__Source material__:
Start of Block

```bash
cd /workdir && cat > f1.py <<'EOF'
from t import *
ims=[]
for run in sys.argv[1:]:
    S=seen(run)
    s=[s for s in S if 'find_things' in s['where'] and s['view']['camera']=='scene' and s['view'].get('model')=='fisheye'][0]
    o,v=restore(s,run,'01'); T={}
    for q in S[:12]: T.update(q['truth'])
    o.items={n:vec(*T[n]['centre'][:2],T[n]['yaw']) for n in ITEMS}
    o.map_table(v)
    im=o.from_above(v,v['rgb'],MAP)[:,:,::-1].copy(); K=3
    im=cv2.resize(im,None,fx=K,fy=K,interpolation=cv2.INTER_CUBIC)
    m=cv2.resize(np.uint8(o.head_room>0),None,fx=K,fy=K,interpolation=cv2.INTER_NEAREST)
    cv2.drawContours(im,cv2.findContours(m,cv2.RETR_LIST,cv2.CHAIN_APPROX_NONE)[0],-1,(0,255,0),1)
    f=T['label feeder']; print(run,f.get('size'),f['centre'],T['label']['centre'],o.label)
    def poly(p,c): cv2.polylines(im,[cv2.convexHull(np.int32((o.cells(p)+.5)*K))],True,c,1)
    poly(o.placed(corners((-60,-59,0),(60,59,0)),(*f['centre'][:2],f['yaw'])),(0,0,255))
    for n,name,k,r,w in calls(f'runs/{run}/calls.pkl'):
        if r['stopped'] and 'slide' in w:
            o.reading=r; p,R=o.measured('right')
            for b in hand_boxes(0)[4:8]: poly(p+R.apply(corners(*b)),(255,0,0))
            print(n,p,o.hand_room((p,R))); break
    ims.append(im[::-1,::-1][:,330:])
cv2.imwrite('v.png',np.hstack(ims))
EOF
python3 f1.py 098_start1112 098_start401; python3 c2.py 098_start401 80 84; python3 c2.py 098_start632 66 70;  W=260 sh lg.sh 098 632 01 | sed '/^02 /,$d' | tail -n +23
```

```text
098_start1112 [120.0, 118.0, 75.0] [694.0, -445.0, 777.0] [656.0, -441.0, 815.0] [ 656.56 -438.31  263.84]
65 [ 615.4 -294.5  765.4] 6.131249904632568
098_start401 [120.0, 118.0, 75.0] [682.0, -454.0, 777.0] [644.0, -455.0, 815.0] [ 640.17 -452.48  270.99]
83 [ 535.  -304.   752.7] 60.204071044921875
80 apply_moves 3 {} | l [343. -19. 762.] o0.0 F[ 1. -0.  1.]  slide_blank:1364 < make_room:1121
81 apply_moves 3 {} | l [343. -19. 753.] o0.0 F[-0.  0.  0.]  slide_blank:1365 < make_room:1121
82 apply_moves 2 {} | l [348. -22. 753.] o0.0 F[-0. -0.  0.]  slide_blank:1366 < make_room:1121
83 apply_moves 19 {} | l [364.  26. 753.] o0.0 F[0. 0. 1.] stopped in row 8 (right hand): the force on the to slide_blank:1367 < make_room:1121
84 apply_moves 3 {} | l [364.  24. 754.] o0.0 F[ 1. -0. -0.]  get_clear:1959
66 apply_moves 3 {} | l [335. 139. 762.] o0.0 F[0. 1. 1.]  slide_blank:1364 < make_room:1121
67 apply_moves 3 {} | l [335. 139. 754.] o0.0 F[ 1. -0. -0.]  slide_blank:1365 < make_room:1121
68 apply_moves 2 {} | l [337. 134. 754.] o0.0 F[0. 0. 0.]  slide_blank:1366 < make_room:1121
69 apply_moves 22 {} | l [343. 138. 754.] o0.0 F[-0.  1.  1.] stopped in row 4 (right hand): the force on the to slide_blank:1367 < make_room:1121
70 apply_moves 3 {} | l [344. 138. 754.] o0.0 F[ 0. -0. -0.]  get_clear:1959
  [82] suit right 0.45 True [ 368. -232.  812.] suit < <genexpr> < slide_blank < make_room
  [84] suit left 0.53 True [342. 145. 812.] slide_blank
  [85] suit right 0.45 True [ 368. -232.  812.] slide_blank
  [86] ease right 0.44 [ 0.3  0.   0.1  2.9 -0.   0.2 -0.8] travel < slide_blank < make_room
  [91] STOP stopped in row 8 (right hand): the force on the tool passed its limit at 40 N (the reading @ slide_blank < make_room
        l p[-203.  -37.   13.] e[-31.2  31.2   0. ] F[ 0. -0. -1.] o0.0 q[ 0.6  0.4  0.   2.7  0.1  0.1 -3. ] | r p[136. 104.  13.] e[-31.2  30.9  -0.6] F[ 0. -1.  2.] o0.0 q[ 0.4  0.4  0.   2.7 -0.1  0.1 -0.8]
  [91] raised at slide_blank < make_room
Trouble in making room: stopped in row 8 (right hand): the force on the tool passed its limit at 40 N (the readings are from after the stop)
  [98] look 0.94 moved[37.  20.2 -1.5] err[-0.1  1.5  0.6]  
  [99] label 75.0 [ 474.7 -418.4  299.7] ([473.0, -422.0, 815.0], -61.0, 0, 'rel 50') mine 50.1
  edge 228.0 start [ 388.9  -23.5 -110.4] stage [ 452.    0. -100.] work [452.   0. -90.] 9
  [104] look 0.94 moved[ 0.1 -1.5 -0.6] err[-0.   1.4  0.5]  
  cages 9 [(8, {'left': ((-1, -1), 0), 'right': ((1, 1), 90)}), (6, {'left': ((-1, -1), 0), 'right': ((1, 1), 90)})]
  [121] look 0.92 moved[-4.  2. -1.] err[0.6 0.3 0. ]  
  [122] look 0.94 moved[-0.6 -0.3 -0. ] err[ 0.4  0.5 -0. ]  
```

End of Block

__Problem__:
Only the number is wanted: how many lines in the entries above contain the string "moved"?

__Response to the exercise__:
4